Edda schüttelte den Kopf. „Es war alles so real und echt – und es war zur Zeit des Dritten Reichs. Ich habe gesungen und wir beide – waren zusammen. Wenn ich Noten schreiben könnte, dann würde ich jetzt ein Lied komponieren, das die ganze Welt befreit.“
Sie kam auf ihn zu und legte den Arm um seine Schultern. Gopal reagierte nicht, sondern schaute sie nur an.
„Vielleicht kennen wir uns aus einem anderen Leben?“, fragte er.
Edda starrte ihn an. Meinte er das ernst?
„Mein Leben jetzt ist schon kompliziert genug“, sagte sie lachend und sah ihm in die Augen.
Weshalb reagierte er nicht und tat endlich, was jeder andere Junge oder Mann längst getan hätte; nahm sie in den Arm und küsste sie?
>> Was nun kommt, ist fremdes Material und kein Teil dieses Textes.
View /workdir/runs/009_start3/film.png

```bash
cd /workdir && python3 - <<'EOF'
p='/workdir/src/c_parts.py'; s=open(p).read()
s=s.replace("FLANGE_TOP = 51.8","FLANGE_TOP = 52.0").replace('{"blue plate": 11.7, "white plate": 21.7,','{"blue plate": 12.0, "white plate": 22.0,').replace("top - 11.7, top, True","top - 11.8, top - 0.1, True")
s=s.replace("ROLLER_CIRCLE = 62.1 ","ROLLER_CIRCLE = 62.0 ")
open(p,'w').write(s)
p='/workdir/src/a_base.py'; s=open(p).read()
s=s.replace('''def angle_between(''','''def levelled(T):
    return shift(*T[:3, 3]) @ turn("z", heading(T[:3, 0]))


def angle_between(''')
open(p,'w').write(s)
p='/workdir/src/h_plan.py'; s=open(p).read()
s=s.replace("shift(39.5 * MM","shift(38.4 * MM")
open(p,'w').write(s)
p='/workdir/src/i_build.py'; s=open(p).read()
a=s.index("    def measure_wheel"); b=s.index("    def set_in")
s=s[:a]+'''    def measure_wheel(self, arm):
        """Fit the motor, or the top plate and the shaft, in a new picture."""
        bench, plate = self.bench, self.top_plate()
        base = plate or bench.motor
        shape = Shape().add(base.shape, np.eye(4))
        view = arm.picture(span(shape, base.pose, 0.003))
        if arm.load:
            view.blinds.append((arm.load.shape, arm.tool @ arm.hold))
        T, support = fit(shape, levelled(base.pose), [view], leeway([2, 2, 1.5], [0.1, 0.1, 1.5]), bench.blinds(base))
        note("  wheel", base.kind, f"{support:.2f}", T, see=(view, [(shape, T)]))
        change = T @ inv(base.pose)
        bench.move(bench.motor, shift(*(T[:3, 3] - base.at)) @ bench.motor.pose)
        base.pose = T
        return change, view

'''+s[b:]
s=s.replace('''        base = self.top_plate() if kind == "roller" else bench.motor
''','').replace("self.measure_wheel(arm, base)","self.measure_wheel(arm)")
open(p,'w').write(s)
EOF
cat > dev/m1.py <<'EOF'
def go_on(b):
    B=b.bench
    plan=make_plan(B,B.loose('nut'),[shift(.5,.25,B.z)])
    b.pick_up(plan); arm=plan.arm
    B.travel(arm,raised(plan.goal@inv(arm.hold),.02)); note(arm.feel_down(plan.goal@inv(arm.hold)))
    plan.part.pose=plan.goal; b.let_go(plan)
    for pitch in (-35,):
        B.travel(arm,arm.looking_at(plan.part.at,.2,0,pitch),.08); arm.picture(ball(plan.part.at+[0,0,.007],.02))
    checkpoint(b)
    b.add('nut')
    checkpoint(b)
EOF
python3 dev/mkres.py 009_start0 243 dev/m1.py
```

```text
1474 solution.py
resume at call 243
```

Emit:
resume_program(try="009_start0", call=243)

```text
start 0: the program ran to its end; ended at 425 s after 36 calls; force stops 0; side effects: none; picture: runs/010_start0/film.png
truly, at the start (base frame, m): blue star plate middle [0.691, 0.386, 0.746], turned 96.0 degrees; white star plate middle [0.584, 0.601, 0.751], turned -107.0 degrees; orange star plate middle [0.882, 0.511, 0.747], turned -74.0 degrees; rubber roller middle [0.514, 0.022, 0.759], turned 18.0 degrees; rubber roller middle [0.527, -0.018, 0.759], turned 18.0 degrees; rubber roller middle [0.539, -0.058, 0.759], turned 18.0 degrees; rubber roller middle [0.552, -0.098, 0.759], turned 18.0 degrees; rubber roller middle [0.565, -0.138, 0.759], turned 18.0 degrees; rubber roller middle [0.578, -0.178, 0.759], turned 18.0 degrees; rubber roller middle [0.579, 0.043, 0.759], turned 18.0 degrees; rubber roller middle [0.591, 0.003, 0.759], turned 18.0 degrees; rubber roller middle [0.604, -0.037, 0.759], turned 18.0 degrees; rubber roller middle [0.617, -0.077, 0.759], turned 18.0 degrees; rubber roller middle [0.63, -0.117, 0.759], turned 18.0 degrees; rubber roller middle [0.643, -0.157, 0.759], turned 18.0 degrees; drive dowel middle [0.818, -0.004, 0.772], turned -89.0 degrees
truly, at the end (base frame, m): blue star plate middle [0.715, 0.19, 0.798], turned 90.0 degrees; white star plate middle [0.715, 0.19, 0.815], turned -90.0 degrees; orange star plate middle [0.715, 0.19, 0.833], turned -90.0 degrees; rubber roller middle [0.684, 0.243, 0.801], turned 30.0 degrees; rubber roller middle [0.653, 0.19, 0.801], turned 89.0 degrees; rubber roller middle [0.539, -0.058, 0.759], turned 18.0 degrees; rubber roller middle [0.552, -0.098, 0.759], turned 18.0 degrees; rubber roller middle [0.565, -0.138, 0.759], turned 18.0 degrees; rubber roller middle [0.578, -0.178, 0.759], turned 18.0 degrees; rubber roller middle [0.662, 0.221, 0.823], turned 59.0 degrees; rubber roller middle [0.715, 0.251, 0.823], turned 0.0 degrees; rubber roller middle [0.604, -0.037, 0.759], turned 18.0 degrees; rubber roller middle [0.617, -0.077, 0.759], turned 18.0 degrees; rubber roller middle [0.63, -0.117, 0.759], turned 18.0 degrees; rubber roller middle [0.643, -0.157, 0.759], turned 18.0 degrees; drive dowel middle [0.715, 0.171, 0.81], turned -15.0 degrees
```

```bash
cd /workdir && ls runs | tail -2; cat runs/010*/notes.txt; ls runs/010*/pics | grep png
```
Edda beschloss, ihren ganzen Mut zusammenzunehmen. Sie zog ihn an sich und setzte sich auf seinen Schoß.
„Ich möchte mit dir schlafen“, sagte sie leise.
Gopal starrte sie an.
„Aber wozu?“, fragte er verwundert.
Edda schluckte.
„Weil ich dich liebe. Und ich denke, du ... liebst mich auch.“
Er lächelte. „Das stimmt, aber deswegen müssen wir nicht zusammen schlafen – es gibt so viel schönere Arten, mit dieser Energie umzugehen.“
„Was meinst du?“, fragte sie verwirrt und spürte, wie die angenehme Erfahrung, von der sie eben noch ganz erfüllt gewesen war, verdrängt wurde. Gopal strich eine Strähne aus ihrem Gesicht und streichelte ihre Wange.